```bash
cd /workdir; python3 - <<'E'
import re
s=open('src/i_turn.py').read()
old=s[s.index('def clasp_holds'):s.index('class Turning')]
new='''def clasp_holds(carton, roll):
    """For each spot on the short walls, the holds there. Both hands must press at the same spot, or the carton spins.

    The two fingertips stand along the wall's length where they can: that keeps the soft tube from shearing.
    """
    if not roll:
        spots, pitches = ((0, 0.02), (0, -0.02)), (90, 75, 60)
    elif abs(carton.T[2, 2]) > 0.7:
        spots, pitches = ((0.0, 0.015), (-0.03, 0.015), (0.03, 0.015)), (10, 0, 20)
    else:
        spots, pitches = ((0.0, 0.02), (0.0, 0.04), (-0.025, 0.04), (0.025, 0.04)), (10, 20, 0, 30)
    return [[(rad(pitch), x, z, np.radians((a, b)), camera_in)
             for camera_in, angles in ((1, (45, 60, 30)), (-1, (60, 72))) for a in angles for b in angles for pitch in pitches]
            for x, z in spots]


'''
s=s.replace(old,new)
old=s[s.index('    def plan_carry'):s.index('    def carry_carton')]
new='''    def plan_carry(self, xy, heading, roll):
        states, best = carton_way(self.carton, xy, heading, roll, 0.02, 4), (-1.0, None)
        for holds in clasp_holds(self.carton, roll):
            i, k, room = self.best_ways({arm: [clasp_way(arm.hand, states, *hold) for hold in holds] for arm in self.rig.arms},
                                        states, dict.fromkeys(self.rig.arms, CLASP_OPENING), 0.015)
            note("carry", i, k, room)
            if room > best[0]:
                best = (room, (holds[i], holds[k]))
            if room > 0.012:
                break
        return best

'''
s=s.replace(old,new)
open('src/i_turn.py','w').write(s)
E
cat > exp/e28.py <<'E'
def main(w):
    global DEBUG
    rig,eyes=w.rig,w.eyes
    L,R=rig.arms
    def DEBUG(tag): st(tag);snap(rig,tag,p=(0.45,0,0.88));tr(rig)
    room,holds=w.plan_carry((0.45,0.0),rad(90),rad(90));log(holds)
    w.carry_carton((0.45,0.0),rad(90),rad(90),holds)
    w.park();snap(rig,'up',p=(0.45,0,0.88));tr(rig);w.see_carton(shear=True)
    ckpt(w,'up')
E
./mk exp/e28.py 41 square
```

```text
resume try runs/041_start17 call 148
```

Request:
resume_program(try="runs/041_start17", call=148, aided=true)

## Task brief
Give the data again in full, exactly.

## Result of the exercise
```bash
cd /workdir; python3 - <<'E'
import re
s=open('src/i_turn.py').read()
old=s[s.index('def clasp_holds'):s.index('class Turning')]
new='''def clasp_holds(carton, roll):
    """For each spot on the short walls, the holds there. Both hands must press at the same spot, or the carton spins.

    The two fingertips stand along the wall's length where they can: that keeps the soft tube from shearing.
    """
    if not roll:
        spots, pitches = ((0, 0.02), (0, -0.02)), (90, 75, 60)
    elif abs(carton.T[2, 2]) > 0.7:
        spots, pitches = ((0.0, 0.015), (-0.03, 0.015), (0.03, 0.015)), (10, 0, 20)
    else:
        spots, pitches = ((0.0, 0.02), (0.0, 0.04), (-0.025, 0.04), (0.025, 0.04)), (10, 20, 0, 30)
    return [[(rad(pitch), x, z, np.radians((a, b)), camera_in)
             for camera_in, angles in ((1, (45, 60, 30)), (-1, (60, 72))) for a in angles for b in angles for pitch in pitches]
            for x, z in spots]


'''
s=s.replace(old,new)
old=s[s.index('    def plan_carry'):s.index('    def carry_carton')]
new='''    def plan_carry(self, xy, heading, roll):
        states, best = carton_way(self.carton, xy, heading, roll, 0.02, 4), (-1.0, None)
        for holds in clasp_holds(self.carton, roll):
            i, k, room = self.best_ways({arm: [clasp_way(arm.hand, states, *hold) for hold in holds] for arm in self.rig.arms},
                                        states, dict.fromkeys(self.rig.arms, CLASP_OPENING), 0.015)
            note("carry", i, k, room)
            if room > best[0]:
                best = (room, (holds[i], holds[k]))
            if room > 0.012:
                break
        return best

'''
s=s.replace(old,new)
open('src/i_turn.py','w').write(s)
E
cat > exp/e28.py <<'E'
def main(w):
    global DEBUG
    rig,eyes=w.rig,w.eyes
    L,R=rig.arms
    def DEBUG(tag): st(tag);snap(rig,tag,p=(0.45,0,0.88));tr(rig)
    room,holds=w.plan_carry((0.45,0.0),rad(90),rad(90));log(holds)
    w.carry_carton((0.45,0.0),rad(90),rad(90),holds)
    w.park();snap(rig,'up',p=(0.45,0,0.88));tr(rig);w.see_carton(shear=True)
    ckpt(w,'up')
E
./mk exp/e28.py 41 square
```

```text
resume try runs/041_start17 call 148
```

Request:
resume_program(try="runs/041_start17", call=148, aided=true)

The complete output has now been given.